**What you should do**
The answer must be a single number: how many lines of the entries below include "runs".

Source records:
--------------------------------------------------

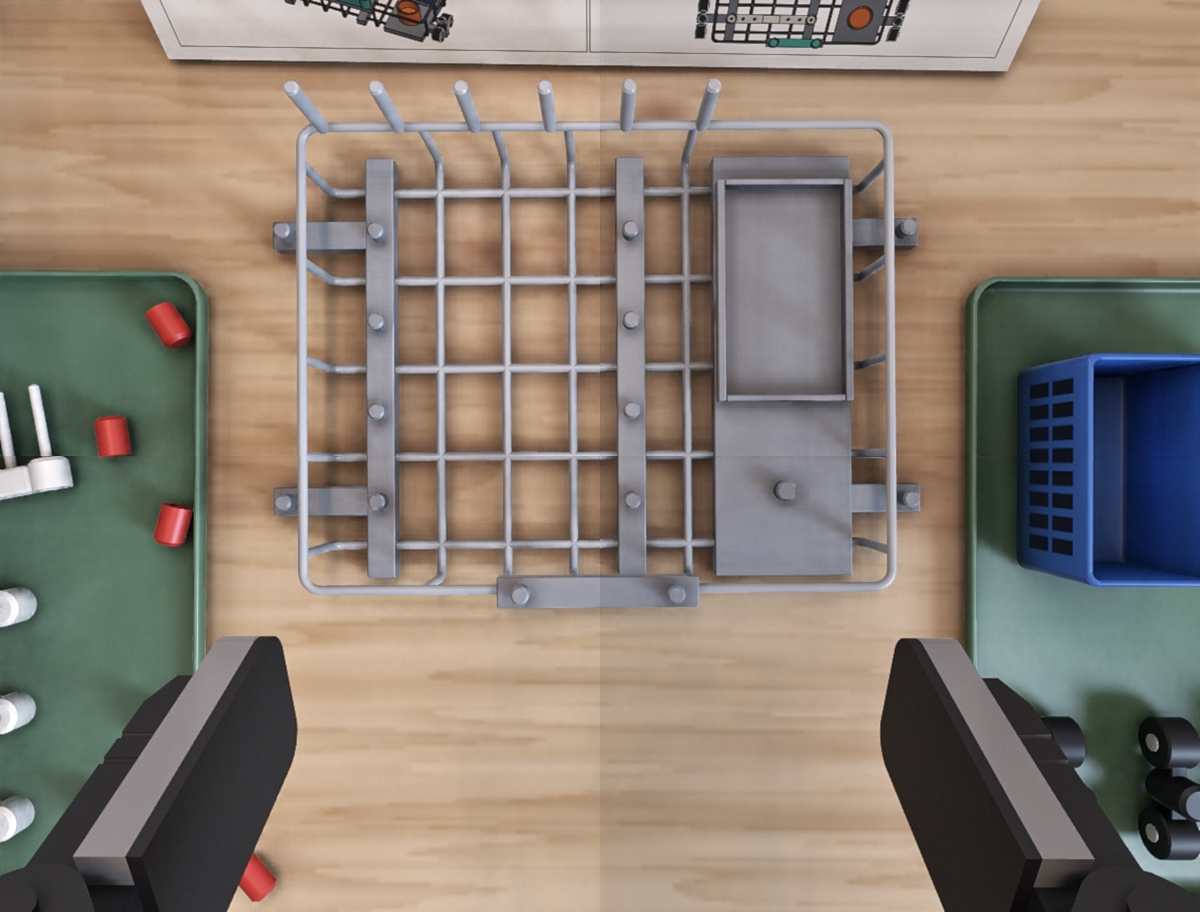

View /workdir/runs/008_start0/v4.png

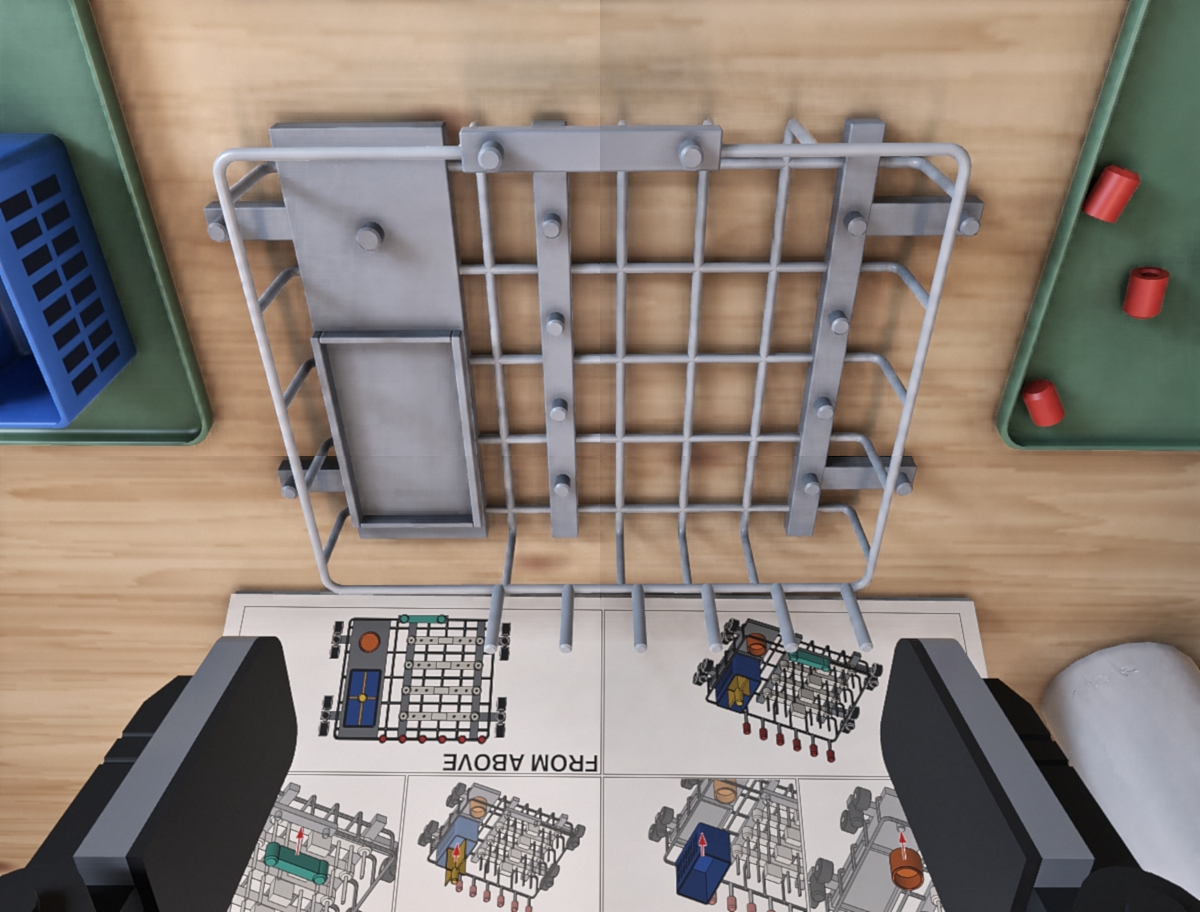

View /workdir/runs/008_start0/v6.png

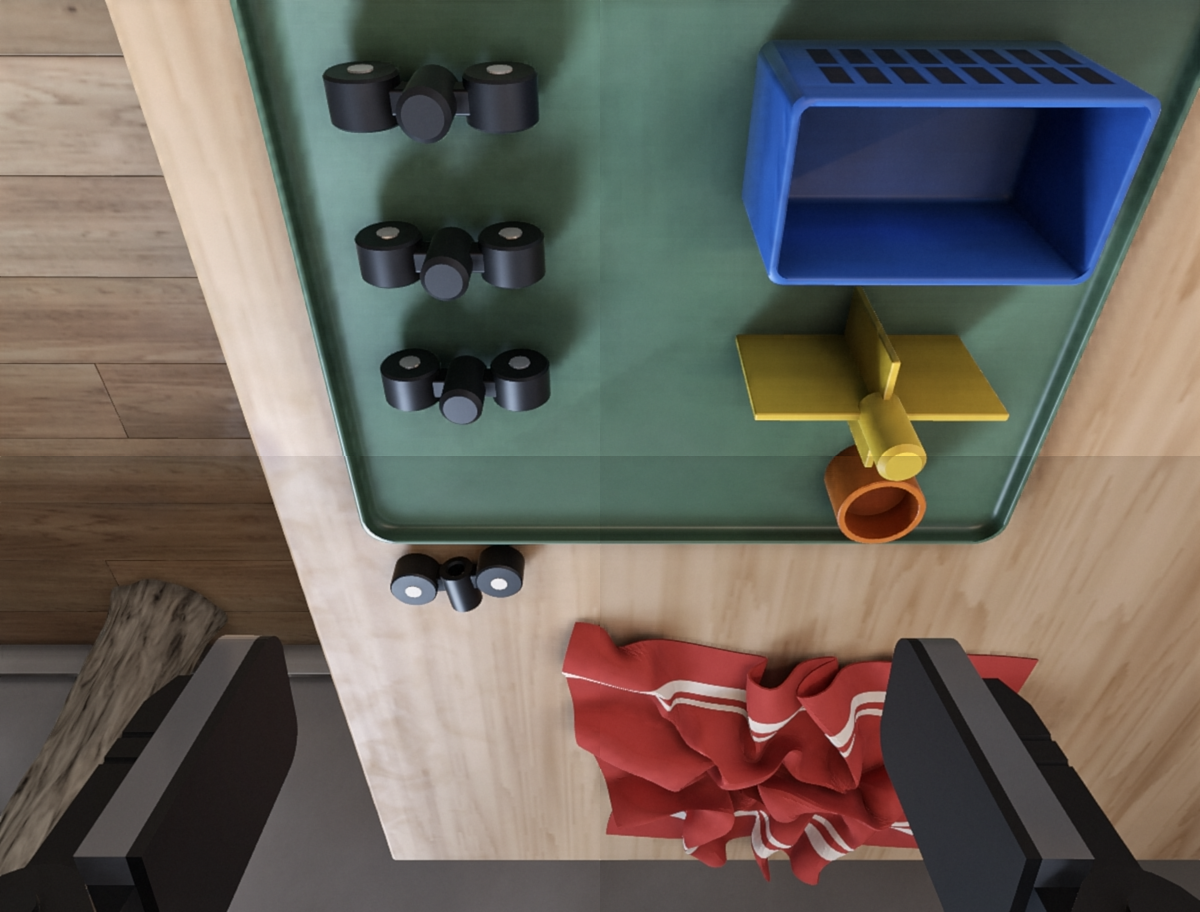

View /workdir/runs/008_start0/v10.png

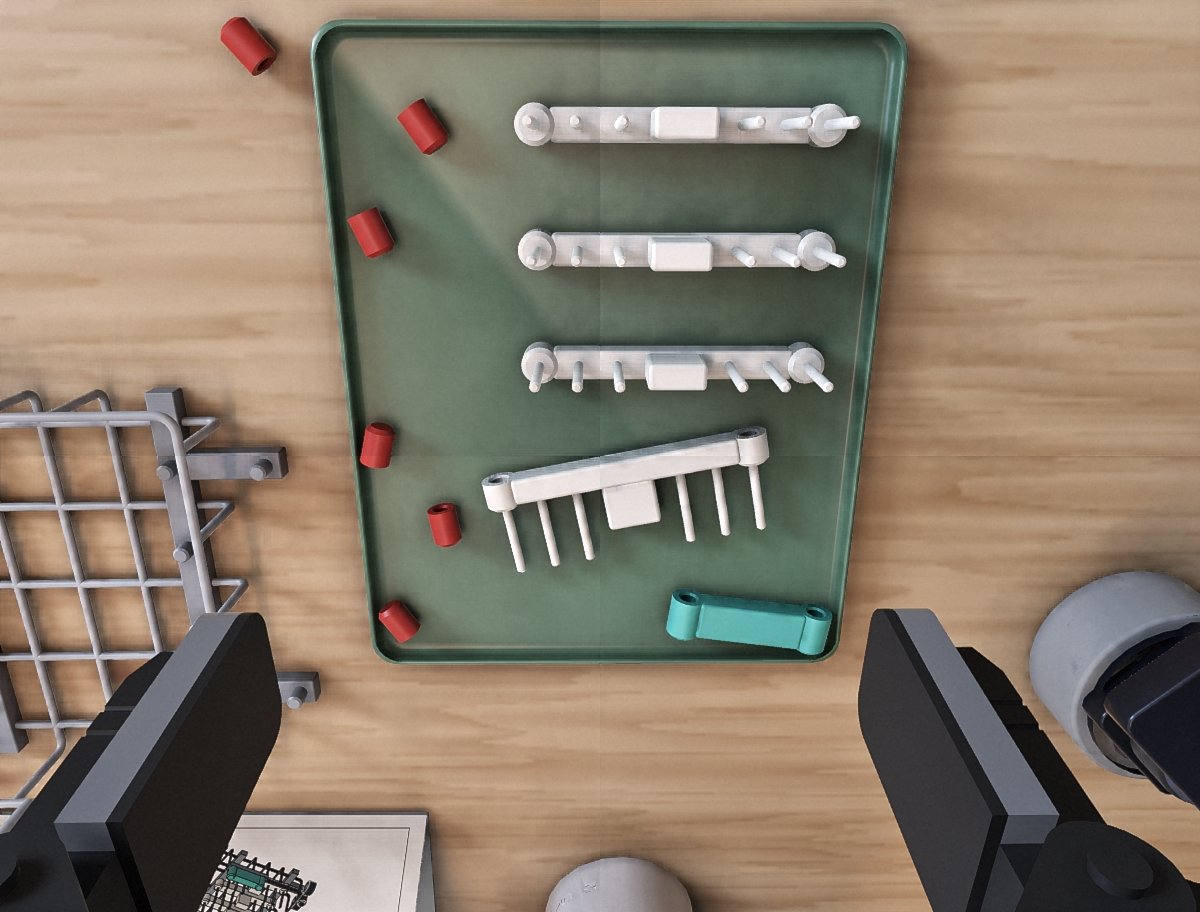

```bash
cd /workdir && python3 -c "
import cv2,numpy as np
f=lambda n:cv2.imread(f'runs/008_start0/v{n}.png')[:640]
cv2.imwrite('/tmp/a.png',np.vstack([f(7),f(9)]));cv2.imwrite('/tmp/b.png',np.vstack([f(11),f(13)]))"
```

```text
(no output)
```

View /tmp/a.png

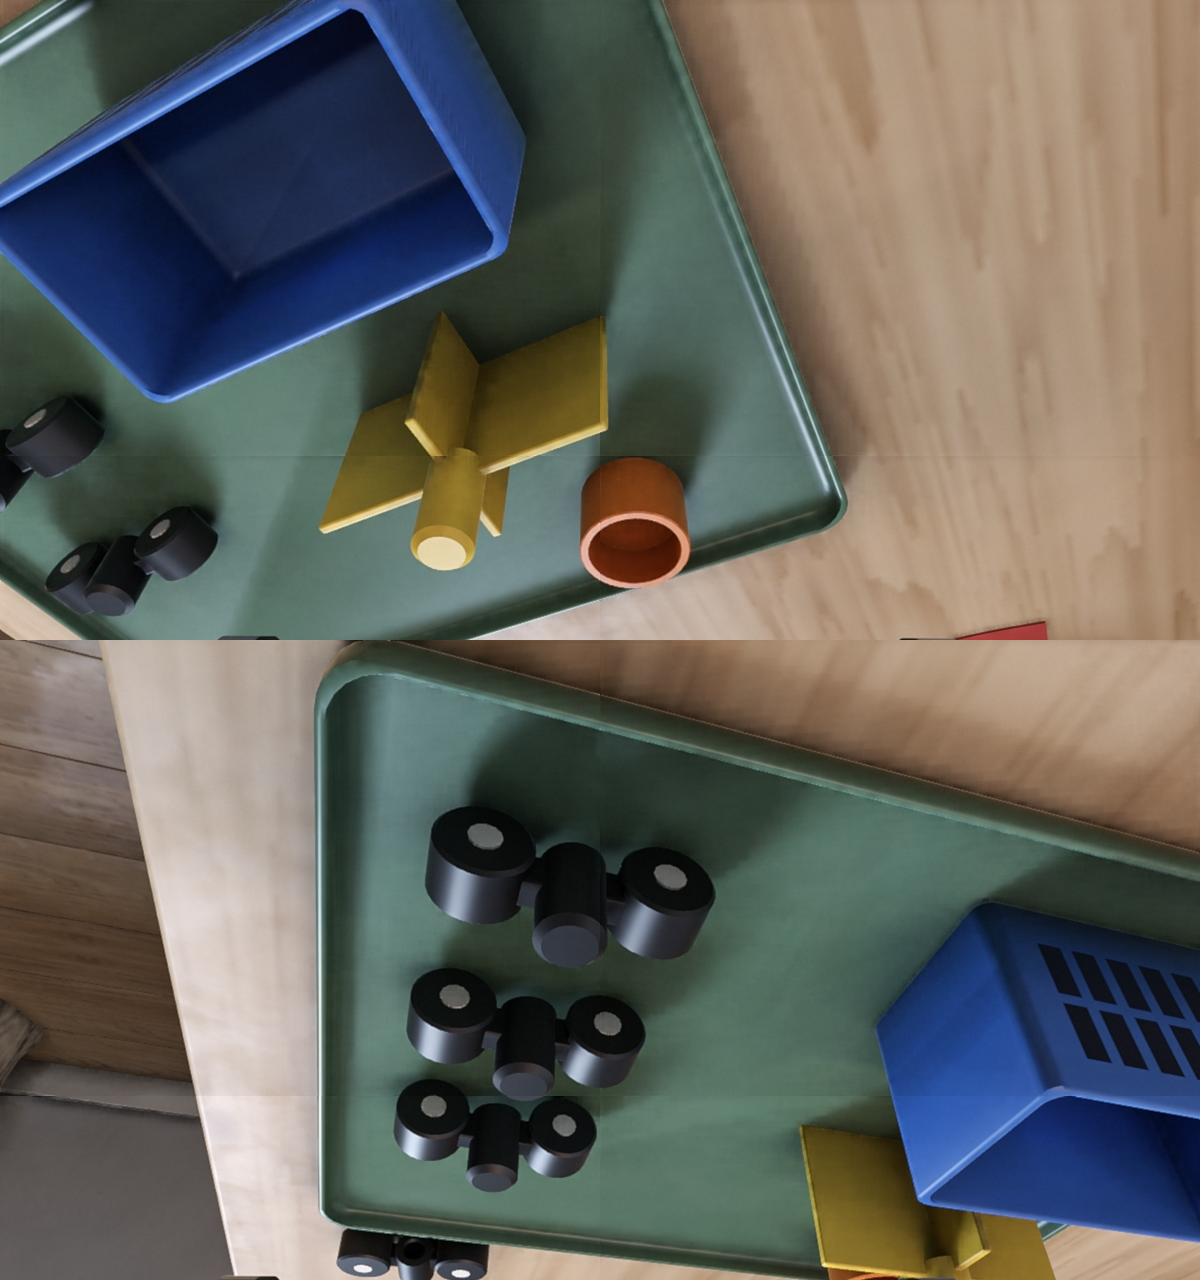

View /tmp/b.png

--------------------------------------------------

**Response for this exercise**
4